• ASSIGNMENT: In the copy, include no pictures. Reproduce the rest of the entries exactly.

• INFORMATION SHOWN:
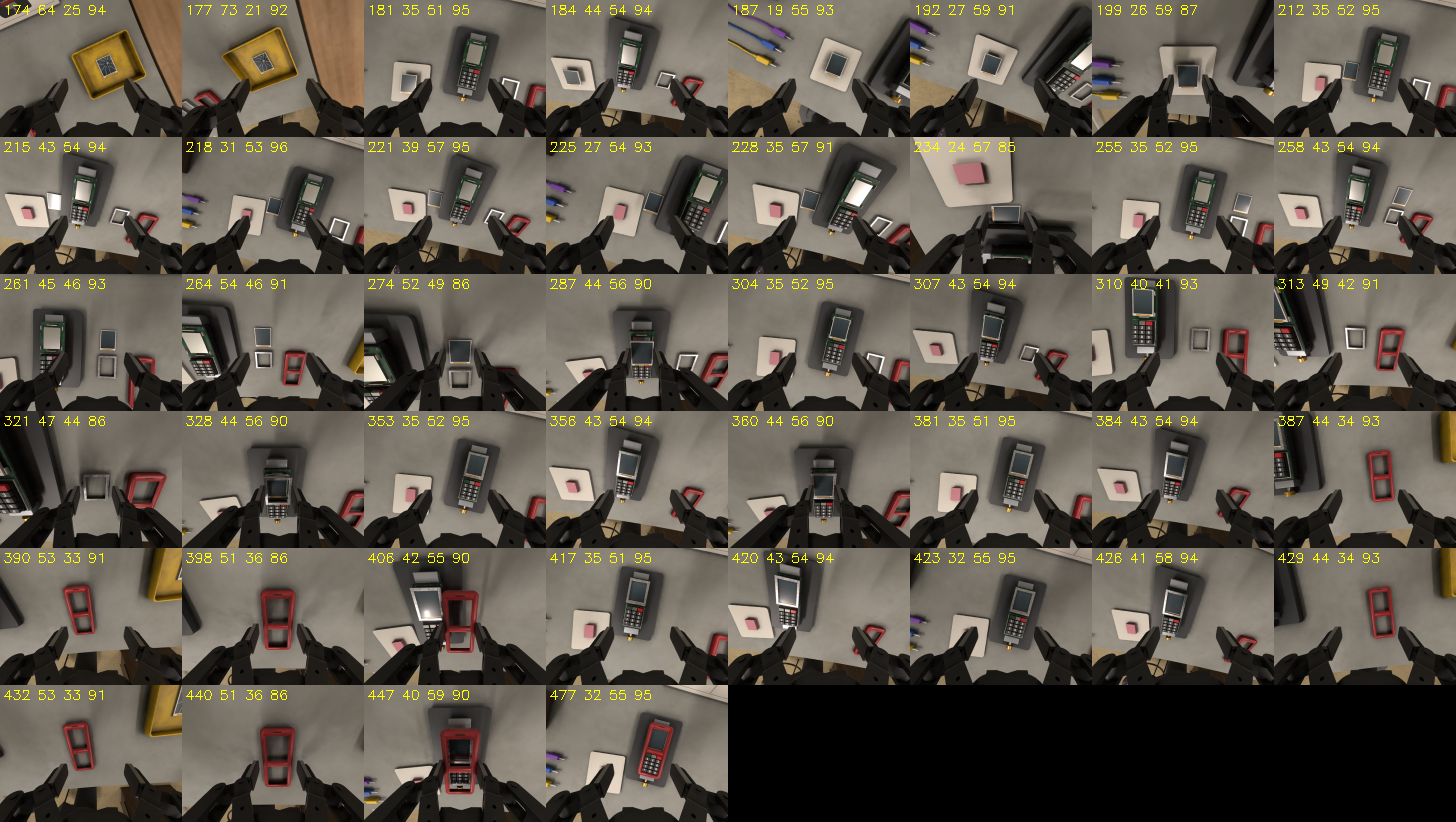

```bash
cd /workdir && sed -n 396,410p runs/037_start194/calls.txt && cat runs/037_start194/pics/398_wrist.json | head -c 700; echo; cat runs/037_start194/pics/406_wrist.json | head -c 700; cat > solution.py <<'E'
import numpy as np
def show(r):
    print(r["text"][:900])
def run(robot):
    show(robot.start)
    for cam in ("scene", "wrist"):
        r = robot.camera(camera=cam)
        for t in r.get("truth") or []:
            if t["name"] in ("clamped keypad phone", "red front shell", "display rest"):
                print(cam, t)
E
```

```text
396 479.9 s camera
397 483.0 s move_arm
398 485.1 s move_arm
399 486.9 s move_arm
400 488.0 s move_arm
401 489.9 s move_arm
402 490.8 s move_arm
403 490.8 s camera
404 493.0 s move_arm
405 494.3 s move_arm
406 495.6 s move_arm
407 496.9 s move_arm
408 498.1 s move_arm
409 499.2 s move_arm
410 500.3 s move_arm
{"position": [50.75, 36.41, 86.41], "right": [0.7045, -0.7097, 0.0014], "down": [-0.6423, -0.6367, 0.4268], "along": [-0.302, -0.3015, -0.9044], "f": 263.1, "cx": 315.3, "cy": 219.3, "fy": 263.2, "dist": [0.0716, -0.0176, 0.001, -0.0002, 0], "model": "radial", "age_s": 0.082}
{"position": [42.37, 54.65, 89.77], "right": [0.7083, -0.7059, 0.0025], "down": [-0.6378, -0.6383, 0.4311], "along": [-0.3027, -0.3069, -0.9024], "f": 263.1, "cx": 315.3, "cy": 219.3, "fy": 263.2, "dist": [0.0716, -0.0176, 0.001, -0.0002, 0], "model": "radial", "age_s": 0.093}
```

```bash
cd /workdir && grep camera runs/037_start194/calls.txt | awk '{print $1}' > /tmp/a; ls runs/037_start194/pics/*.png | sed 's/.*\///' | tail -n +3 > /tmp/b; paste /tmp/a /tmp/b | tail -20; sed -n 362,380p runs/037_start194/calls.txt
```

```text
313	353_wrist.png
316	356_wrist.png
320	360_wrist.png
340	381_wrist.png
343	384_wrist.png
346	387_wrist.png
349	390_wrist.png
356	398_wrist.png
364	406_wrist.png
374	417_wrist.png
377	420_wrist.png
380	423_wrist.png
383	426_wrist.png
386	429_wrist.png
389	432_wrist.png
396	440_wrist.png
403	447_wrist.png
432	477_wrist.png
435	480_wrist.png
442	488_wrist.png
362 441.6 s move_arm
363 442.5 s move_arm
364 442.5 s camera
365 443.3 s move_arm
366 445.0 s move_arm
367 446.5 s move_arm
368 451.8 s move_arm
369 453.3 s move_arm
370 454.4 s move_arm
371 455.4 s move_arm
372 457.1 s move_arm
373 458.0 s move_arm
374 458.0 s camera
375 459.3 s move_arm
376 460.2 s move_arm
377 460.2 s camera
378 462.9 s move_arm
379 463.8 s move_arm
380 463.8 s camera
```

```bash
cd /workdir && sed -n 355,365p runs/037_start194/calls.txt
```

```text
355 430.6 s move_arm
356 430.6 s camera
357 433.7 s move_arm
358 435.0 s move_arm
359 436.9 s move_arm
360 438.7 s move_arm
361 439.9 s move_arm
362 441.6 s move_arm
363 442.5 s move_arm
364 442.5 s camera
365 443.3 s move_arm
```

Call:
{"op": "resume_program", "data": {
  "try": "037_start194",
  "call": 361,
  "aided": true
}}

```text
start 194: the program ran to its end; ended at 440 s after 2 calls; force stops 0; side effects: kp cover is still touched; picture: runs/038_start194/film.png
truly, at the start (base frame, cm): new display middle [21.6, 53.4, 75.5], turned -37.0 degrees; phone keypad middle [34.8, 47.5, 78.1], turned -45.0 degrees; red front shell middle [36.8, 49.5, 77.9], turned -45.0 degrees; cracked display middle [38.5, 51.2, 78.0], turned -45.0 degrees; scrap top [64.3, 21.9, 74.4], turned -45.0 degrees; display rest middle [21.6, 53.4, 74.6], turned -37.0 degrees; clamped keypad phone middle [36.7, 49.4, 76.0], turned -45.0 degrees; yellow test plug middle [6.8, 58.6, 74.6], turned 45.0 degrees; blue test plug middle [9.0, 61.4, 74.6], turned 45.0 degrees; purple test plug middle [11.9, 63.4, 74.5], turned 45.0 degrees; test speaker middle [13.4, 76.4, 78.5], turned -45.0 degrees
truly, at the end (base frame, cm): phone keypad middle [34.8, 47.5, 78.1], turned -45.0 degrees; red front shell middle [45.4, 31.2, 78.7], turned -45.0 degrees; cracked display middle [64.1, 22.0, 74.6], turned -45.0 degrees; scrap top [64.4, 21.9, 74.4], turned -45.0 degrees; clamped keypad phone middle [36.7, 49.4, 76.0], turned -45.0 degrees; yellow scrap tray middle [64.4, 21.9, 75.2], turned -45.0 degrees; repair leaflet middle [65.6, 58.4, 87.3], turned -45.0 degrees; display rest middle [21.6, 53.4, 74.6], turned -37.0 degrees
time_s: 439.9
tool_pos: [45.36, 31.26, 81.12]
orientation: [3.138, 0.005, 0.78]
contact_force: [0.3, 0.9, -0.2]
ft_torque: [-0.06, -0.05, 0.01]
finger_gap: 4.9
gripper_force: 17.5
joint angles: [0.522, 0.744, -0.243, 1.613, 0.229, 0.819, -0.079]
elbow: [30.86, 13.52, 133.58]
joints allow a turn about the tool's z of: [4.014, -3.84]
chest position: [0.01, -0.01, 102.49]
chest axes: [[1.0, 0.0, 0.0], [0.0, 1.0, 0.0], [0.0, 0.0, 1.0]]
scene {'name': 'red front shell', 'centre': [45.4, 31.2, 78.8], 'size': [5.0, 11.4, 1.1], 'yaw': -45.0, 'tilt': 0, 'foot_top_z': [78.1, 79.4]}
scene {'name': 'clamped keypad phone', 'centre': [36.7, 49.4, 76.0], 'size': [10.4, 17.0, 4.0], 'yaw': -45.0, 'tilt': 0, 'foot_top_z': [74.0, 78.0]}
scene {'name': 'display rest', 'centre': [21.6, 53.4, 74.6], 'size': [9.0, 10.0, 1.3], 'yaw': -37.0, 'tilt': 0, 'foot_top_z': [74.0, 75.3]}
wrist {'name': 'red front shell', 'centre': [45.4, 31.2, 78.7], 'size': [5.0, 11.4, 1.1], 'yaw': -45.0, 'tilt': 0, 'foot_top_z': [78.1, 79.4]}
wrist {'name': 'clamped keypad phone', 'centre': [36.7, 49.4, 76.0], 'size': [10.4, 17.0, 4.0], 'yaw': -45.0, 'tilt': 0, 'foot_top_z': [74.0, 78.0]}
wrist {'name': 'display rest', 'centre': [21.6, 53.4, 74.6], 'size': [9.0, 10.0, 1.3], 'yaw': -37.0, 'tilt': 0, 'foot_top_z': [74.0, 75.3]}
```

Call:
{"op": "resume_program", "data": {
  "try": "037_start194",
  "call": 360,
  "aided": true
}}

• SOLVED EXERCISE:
```bash
cd /workdir && sed -n 396,410p runs/037_start194/calls.txt && cat runs/037_start194/pics/398_wrist.json | head -c 700; echo; cat runs/037_start194/pics/406_wrist.json | head -c 700; cat > solution.py <<'E'
import numpy as np
def show(r):
    print(r["text"][:900])
def run(robot):
    show(robot.start)
    for cam in ("scene", "wrist"):
        r = robot.camera(camera=cam)
        for t in r.get("truth") or []:
            if t["name"] in ("clamped keypad phone", "red front shell", "display rest"):
                print(cam, t)
E
```

```text
396 479.9 s camera
397 483.0 s move_arm
398 485.1 s move_arm
399 486.9 s move_arm
400 488.0 s move_arm
401 489.9 s move_arm
402 490.8 s move_arm
403 490.8 s camera
404 493.0 s move_arm
405 494.3 s move_arm
406 495.6 s move_arm
407 496.9 s move_arm
408 498.1 s move_arm
409 499.2 s move_arm
410 500.3 s move_arm
{"position": [50.75, 36.41, 86.41], "right": [0.7045, -0.7097, 0.0014], "down": [-0.6423, -0.6367, 0.4268], "along": [-0.302, -0.3015, -0.9044], "f": 263.1, "cx": 315.3, "cy": 219.3, "fy": 263.2, "dist": [0.0716, -0.0176, 0.001, -0.0002, 0], "model": "radial", "age_s": 0.082}
{"position": [42.37, 54.65, 89.77], "right": [0.7083, -0.7059, 0.0025], "down": [-0.6378, -0.6383, 0.4311], "along": [-0.3027, -0.3069, -0.9024], "f": 263.1, "cx": 315.3, "cy": 219.3, "fy": 263.2, "dist": [0.0716, -0.0176, 0.001, -0.0002, 0], "model": "radial", "age_s": 0.093}
```

```bash
cd /workdir && grep camera runs/037_start194/calls.txt | awk '{print $1}' > /tmp/a; ls runs/037_start194/pics/*.png | sed 's/.*\///' | tail -n +3 > /tmp/b; paste /tmp/a /tmp/b | tail -20; sed -n 362,380p runs/037_start194/calls.txt
```

```text
313	353_wrist.png
316	356_wrist.png
320	360_wrist.png
340	381_wrist.png
343	384_wrist.png
346	387_wrist.png
349	390_wrist.png
356	398_wrist.png
364	406_wrist.png
374	417_wrist.png
377	420_wrist.png
380	423_wrist.png
383	426_wrist.png
386	429_wrist.png
389	432_wrist.png
396	440_wrist.png
403	447_wrist.png
432	477_wrist.png
435	480_wrist.png
442	488_wrist.png
362 441.6 s move_arm
363 442.5 s move_arm
364 442.5 s camera
365 443.3 s move_arm
366 445.0 s move_arm
367 446.5 s move_arm
368 451.8 s move_arm
369 453.3 s move_arm
370 454.4 s move_arm
371 455.4 s move_arm
372 457.1 s move_arm
373 458.0 s move_arm
374 458.0 s camera
375 459.3 s move_arm
376 460.2 s move_arm
377 460.2 s camera
378 462.9 s move_arm
379 463.8 s move_arm
380 463.8 s camera
```

```bash
cd /workdir && sed -n 355,365p runs/037_start194/calls.txt
```

```text
355 430.6 s move_arm
356 430.6 s camera
357 433.7 s move_arm
358 435.0 s move_arm
359 436.9 s move_arm
360 438.7 s move_arm
361 439.9 s move_arm
362 441.6 s move_arm
363 442.5 s move_arm
364 442.5 s camera
365 443.3 s move_arm
```

Call:
{"op": "resume_program", "data": {
  "try": "037_start194",
  "call": 361,
  "aided": true
}}

```text
start 194: the program ran to its end; ended at 440 s after 2 calls; force stops 0; side effects: kp cover is still touched; picture: runs/038_start194/film.png
truly, at the start (base frame, cm): new display middle [21.6, 53.4, 75.5], turned -37.0 degrees; phone keypad middle [34.8, 47.5, 78.1], turned -45.0 degrees; red front shell middle [36.8, 49.5, 77.9], turned -45.0 degrees; cracked display middle [38.5, 51.2, 78.0], turned -45.0 degrees; scrap top [64.3, 21.9, 74.4], turned -45.0 degrees; display rest middle [21.6, 53.4, 74.6], turned -37.0 degrees; clamped keypad phone middle [36.7, 49.4, 76.0], turned -45.0 degrees; yellow test plug middle [6.8, 58.6, 74.6], turned 45.0 degrees; blue test plug middle [9.0, 61.4, 74.6], turned 45.0 degrees; purple test plug middle [11.9, 63.4, 74.5], turned 45.0 degrees; test speaker middle [13.4, 76.4, 78.5], turned -45.0 degrees
truly, at the end (base frame, cm): phone keypad middle [34.8, 47.5, 78.1], turned -45.0 degrees; red front shell middle [45.4, 31.2, 78.7], turned -45.0 degrees; cracked display middle [64.1, 22.0, 74.6], turned -45.0 degrees; scrap top [64.4, 21.9, 74.4], turned -45.0 degrees; clamped keypad phone middle [36.7, 49.4, 76.0], turned -45.0 degrees; yellow scrap tray middle [64.4, 21.9, 75.2], turned -45.0 degrees; repair leaflet middle [65.6, 58.4, 87.3], turned -45.0 degrees; display rest middle [21.6, 53.4, 74.6], turned -37.0 degrees
time_s: 439.9
tool_pos: [45.36, 31.26, 81.12]
orientation: [3.138, 0.005, 0.78]
contact_force: [0.3, 0.9, -0.2]
ft_torque: [-0.06, -0.05, 0.01]
finger_gap: 4.9
gripper_force: 17.5
joint angles: [0.522, 0.744, -0.243, 1.613, 0.229, 0.819, -0.079]
elbow: [30.86, 13.52, 133.58]
joints allow a turn about the tool's z of: [4.014, -3.84]
chest position: [0.01, -0.01, 102.49]
chest axes: [[1.0, 0.0, 0.0], [0.0, 1.0, 0.0], [0.0, 0.0, 1.0]]
scene {'name': 'red front shell', 'centre': [45.4, 31.2, 78.8], 'size': [5.0, 11.4, 1.1], 'yaw': -45.0, 'tilt': 0, 'foot_top_z': [78.1, 79.4]}
scene {'name': 'clamped keypad phone', 'centre': [36.7, 49.4, 76.0], 'size': [10.4, 17.0, 4.0], 'yaw': -45.0, 'tilt': 0, 'foot_top_z': [74.0, 78.0]}
scene {'name': 'display rest', 'centre': [21.6, 53.4, 74.6], 'size': [9.0, 10.0, 1.3], 'yaw': -37.0, 'tilt': 0, 'foot_top_z': [74.0, 75.3]}
wrist {'name': 'red front shell', 'centre': [45.4, 31.2, 78.7], 'size': [5.0, 11.4, 1.1], 'yaw': -45.0, 'tilt': 0, 'foot_top_z': [78.1, 79.4]}
wrist {'name': 'clamped keypad phone', 'centre': [36.7, 49.4, 76.0], 'size': [10.4, 17.0, 4.0], 'yaw': -45.0, 'tilt': 0, 'foot_top_z': [74.0, 78.0]}
wrist {'name': 'display rest', 'centre': [21.6, 53.4, 74.6], 'size': [9.0, 10.0, 1.3], 'yaw': -37.0, 'tilt': 0, 'foot_top_z': [74.0, 75.3]}
```

Call:
{"op": "resume_program", "data": {
  "try": "037_start194",
  "call": 360,
  "aided": true
}}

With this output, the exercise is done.